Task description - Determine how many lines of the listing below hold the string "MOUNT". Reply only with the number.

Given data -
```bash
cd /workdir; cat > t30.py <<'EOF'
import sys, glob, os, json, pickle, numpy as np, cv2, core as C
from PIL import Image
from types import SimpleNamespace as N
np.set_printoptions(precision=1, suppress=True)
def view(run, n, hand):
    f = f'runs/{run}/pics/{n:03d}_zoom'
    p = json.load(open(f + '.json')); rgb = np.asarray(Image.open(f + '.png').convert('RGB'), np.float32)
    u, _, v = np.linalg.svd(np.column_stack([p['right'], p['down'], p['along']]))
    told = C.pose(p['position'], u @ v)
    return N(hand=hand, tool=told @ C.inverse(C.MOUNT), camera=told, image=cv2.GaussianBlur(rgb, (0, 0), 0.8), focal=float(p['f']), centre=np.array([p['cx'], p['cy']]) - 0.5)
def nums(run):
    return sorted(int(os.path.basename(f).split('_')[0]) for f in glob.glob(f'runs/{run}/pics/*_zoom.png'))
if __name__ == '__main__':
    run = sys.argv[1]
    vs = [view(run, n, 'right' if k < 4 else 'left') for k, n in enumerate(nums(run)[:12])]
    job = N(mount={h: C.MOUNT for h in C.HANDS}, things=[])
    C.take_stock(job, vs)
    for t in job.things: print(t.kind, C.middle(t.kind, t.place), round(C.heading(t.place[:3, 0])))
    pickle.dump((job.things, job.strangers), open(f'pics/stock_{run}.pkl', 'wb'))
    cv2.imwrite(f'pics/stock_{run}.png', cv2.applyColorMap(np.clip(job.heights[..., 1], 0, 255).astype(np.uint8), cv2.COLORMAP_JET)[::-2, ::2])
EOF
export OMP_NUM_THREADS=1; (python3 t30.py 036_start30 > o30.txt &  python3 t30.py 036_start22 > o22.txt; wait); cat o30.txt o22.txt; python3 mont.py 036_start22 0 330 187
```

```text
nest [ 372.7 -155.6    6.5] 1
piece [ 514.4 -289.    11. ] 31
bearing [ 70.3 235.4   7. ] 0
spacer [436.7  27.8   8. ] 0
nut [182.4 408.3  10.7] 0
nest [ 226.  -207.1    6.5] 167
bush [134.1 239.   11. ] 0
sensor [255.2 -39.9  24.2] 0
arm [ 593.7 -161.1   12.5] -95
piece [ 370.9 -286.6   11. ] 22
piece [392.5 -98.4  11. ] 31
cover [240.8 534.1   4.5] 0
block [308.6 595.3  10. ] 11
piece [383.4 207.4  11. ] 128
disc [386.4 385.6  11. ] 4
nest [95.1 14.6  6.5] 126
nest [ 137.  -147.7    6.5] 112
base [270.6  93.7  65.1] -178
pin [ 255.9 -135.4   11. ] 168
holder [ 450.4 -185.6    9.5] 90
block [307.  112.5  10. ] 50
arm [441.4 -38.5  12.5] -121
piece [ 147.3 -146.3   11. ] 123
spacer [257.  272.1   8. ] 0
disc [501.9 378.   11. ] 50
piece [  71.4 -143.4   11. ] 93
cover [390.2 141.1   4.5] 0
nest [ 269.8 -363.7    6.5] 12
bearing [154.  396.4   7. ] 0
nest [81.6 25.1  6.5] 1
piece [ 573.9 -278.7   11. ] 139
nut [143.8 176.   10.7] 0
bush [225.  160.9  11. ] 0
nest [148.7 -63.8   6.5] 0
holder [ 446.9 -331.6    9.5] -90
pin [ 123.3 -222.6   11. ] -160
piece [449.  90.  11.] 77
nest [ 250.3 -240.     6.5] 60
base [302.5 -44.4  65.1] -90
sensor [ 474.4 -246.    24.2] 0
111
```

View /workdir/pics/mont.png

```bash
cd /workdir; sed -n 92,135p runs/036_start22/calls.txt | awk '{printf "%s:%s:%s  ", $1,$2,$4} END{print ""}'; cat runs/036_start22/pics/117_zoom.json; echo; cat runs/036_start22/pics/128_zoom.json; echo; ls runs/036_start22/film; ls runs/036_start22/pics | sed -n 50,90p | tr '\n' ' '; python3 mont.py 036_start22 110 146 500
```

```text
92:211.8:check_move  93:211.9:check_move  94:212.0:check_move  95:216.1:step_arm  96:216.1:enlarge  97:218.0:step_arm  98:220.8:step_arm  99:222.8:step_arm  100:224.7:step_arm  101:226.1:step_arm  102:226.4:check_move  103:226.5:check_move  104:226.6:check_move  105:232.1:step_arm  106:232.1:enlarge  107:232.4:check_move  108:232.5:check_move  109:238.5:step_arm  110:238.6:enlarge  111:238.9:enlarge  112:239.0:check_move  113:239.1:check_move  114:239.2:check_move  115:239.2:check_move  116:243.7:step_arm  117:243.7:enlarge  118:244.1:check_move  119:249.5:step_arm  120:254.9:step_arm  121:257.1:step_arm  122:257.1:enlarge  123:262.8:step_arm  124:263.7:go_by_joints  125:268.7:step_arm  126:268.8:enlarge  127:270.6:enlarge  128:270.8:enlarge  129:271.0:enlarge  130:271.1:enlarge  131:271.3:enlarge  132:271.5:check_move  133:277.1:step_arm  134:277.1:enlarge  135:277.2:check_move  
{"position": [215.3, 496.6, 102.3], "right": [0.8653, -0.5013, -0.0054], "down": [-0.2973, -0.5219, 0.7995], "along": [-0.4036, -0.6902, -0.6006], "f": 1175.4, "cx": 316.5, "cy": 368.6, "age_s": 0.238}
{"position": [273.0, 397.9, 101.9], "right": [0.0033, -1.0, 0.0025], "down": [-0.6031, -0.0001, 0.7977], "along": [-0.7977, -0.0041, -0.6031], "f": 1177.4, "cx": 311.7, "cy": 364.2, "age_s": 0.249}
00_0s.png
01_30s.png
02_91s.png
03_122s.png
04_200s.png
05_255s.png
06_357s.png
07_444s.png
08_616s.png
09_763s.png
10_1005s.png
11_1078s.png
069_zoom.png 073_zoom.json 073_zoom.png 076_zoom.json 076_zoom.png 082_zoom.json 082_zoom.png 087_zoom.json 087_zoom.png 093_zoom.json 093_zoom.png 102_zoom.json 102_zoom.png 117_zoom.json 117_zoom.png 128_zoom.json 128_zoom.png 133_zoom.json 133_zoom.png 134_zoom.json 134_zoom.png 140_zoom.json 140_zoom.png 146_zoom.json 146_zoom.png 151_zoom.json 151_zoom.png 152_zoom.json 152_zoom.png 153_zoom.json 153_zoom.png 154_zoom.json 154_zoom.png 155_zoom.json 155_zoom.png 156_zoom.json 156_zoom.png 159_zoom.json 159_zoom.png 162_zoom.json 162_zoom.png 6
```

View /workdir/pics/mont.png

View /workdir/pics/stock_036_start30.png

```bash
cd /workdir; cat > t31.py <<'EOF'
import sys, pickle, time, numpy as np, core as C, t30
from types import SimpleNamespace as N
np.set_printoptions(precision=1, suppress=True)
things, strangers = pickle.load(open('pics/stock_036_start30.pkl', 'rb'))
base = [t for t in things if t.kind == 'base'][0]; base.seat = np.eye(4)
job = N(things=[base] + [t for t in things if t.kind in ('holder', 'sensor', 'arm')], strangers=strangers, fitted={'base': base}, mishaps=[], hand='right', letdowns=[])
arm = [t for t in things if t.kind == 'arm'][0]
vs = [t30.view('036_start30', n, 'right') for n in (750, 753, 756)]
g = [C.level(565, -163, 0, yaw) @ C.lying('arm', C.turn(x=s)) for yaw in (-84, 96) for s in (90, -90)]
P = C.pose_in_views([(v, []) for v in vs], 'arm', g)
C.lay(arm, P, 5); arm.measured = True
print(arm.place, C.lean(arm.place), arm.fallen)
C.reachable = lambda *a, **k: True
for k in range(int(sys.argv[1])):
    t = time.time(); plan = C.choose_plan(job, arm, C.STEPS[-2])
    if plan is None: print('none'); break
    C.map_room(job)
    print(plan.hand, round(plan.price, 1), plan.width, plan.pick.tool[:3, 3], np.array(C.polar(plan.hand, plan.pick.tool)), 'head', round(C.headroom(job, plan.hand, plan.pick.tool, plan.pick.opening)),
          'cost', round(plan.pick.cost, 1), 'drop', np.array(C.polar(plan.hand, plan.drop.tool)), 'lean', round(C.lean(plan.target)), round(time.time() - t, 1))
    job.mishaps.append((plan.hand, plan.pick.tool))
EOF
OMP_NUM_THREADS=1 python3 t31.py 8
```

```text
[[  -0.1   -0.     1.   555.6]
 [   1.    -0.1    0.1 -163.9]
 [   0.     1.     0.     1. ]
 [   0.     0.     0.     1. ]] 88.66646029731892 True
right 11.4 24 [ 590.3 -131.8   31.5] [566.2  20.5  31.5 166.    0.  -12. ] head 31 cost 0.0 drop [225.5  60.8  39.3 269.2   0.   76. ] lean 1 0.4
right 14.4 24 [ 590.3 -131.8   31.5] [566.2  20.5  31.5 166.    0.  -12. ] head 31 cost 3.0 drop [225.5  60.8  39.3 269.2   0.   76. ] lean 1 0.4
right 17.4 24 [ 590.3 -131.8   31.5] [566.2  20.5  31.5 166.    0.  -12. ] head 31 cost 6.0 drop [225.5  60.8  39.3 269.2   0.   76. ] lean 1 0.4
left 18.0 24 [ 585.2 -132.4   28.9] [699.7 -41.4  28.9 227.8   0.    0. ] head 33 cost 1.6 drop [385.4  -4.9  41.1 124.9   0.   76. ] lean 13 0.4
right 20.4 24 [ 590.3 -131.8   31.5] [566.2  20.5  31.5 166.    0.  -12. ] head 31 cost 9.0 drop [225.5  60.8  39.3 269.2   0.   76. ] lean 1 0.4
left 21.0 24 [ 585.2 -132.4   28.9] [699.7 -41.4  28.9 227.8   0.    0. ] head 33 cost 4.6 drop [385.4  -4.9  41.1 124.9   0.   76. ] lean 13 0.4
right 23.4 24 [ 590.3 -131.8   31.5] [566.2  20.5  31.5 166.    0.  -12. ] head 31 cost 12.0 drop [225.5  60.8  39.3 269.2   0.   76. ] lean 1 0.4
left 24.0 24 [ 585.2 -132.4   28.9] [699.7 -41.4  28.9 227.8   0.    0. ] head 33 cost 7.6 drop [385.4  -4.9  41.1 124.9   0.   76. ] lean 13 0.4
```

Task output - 2